Odysseus (Greek mythology)-Juvenile fiction.

Grades 7-11 / Ages 12-16.

Review by Ruth Latta.

*** /4

   

excerpt:

A moment later her voice rang across the room. "Suitors!" she called loudly. I turned to see her speaking from the second floor balcony. "As you know," she went on, "I have promised to remarry. I hope you will pardon me for waiting so long. It was never my goal to frustrate you, but to wait until I was sure that my Odysseus was not coming back. After being married to such a man, I will settle for no one less." She held up a hand for silence. "I declare a contest. My husband Odysseus was known to stand up a row of twelve axes and with his great bow, shoot an arrow through the chin holes of them all. The man who can do this is the man I will marry." "Twelve axes?" someone said. "Impossible." She arched an eyebrow at him. "Perhaps for some, Amphinomus. But I assure you, my Odysseus never missed his target." Telemachus stepped forward with the bow. ... "I've tried not to contradict anything Homer put in The Odyssey, but I've felt free to add plenty of details he left out." (Patrick Bowman in the Afterword to Arrow Through the Axes.)

 

Arrow Through the Axes completes Patrick Bowman's "Odyssey of a Slave" trilogy. In the first volume, Torn from Troy, 15-year-old Alexi flees from the Greek forces invading his home, the city state of Troy. He leaves behind his sister, who is lying unconscious, perhaps dead. He is taken captive by the Greek commander Odysseus (Ulysses), known to his men as "Lopex", the fox, who is heading home to Ithaca. Volume I, Torn from Troy, ends with a well-known episode from Homer's Odyssey, the encounter with the Cyclops. The second volume, Cursed by the Sea God, shows Alexi's experience of more incidents from Homer's great epic poem. Patrick Bowman's unique twists on some of these classic episodes are amusing and insightful.

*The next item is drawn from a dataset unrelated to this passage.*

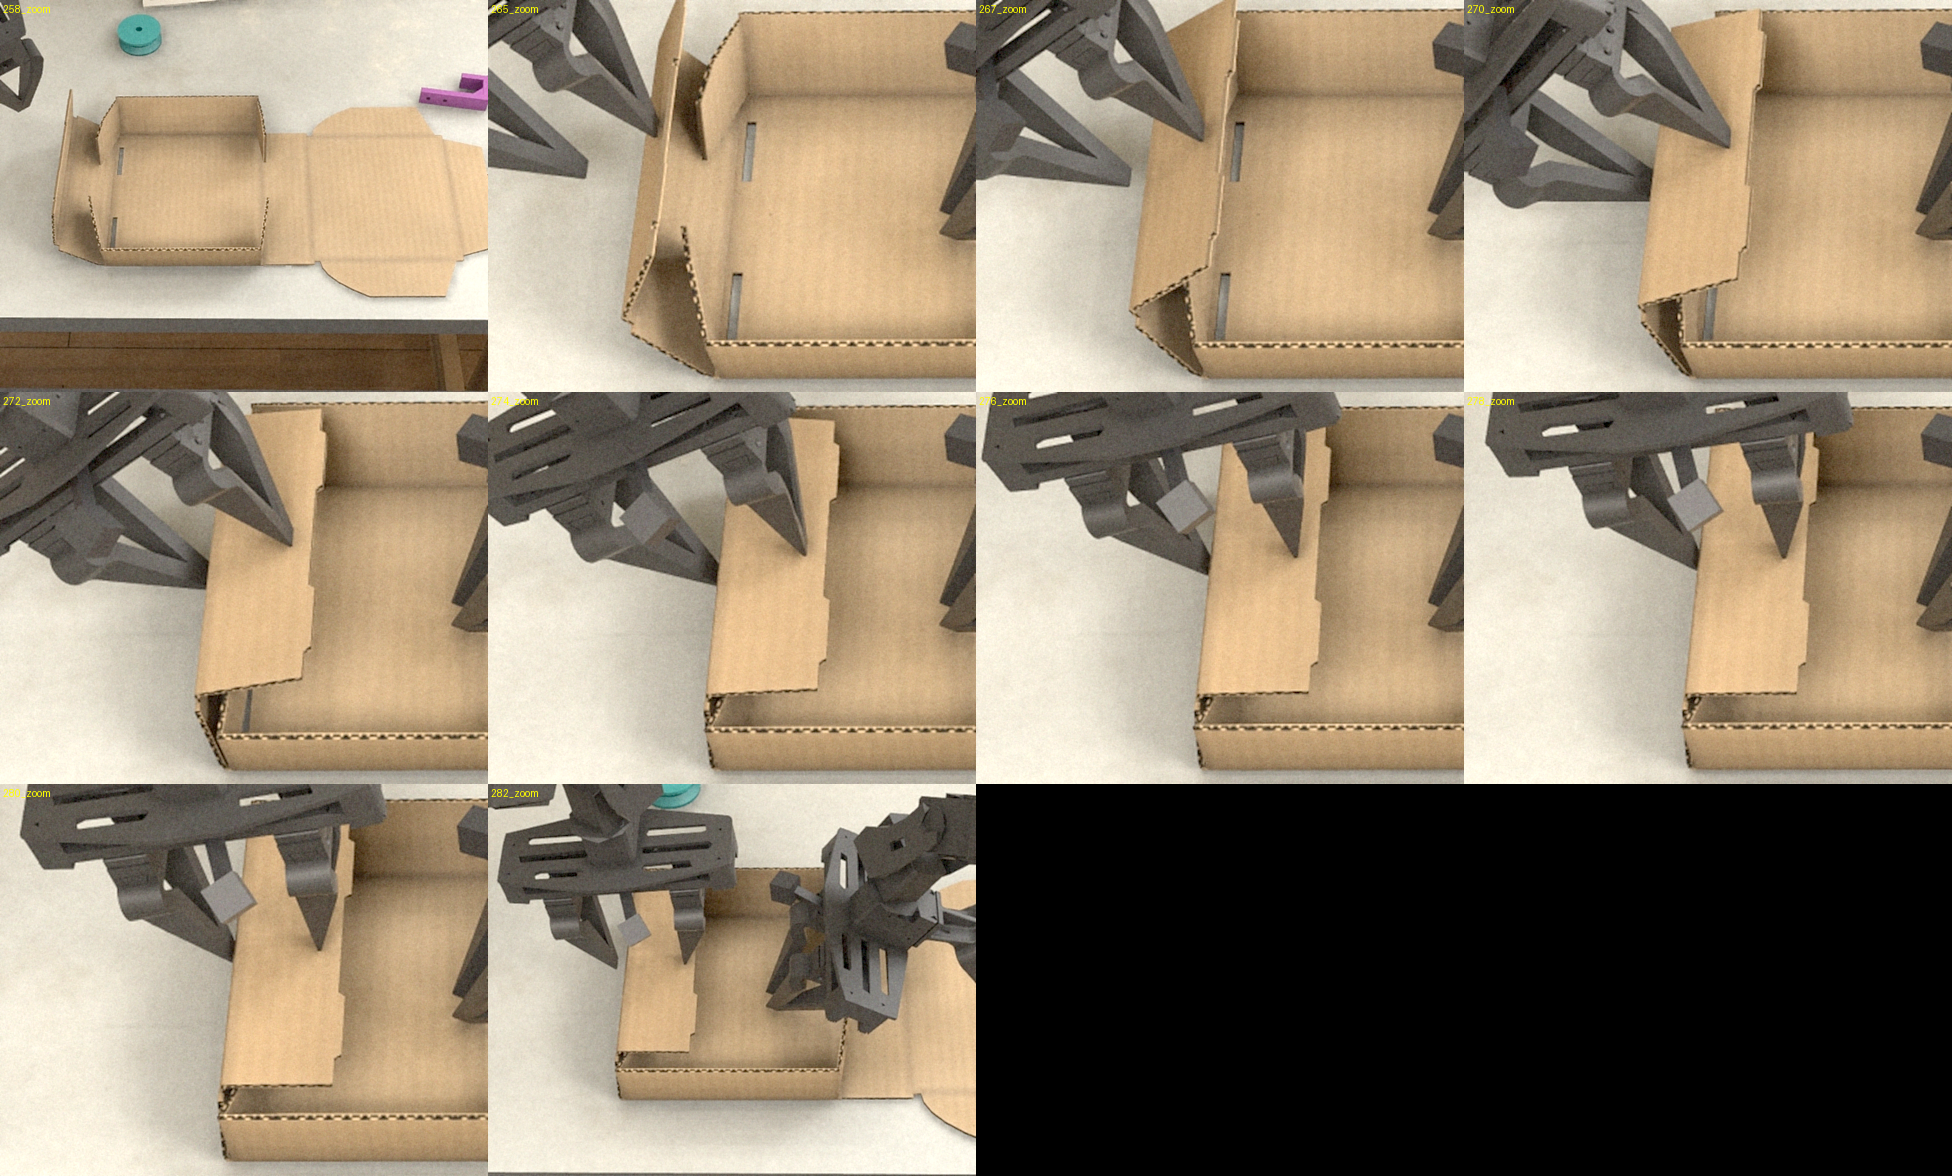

     Arrow Through the Axes begins with Odysseus' ship being wrecked in a storm, with everyone disappearing beneath the waves. Alexi, too, is nearly drowned in this storm, expressing the wrath of the sun god, Helios. He is rescued by Helios's lonely daughter, Phaith, who takes him back to Helios's Isle and treats his lightning burns. When Alexi realizes that she is drugging him to keep him with her and that she imagines that they will become a couple and have a child together, he escapes the island on a cargo ship carrying copper to Mycenae.

     Mycenae, the city of King Agamemnon who led the war against Troy, is an armed camp but a place where Alexi would logically look for his sister since captured Trojans have been brought there as slaves. At this juncture, Bowman introduces the story of King Agamemnon, Queen Clytamnestra and their children, Elektra and Orestes. At Mycenae, Alexi disembarks to begin his search, sleeps in a doorway, and wakes in a palace dungeon. He hears the rumour that Queen Clytamnestra and her lover, Aegisthus, killed King Agamemnon by butchering him in his bath.

     Mistaken for a seer, Alexi is brought to the queen to interpret one of her dreams. Off the top of his head, he says her dream means that her son will return. She shakes her head. Her son, she says, died long ago. Later that night, however, her daughter, Elektra, comes to Alexi to tell him that he must leave the palace immediately. There is a donkey cart outside which he can drive to the port.

     En route, Alexi discovers a man in his late twenties hiding in the cart and beset by nightmares. He is Orestes who came home to avenge his father's murder. He has just killed Aegisthus, his mother's lover, who is also his uncle. This Hamlet-like character has a recurrent hallucination that he's surrounded by a flock of predatory bird-like creatures, the Furies, nipping at him. "They feed on guilt," he tells Alexi. The Furies are an excellent metaphor for attacks of remorse; indeed, Alexi feels persecuted by them when he broods about having left his sister behind in Troy.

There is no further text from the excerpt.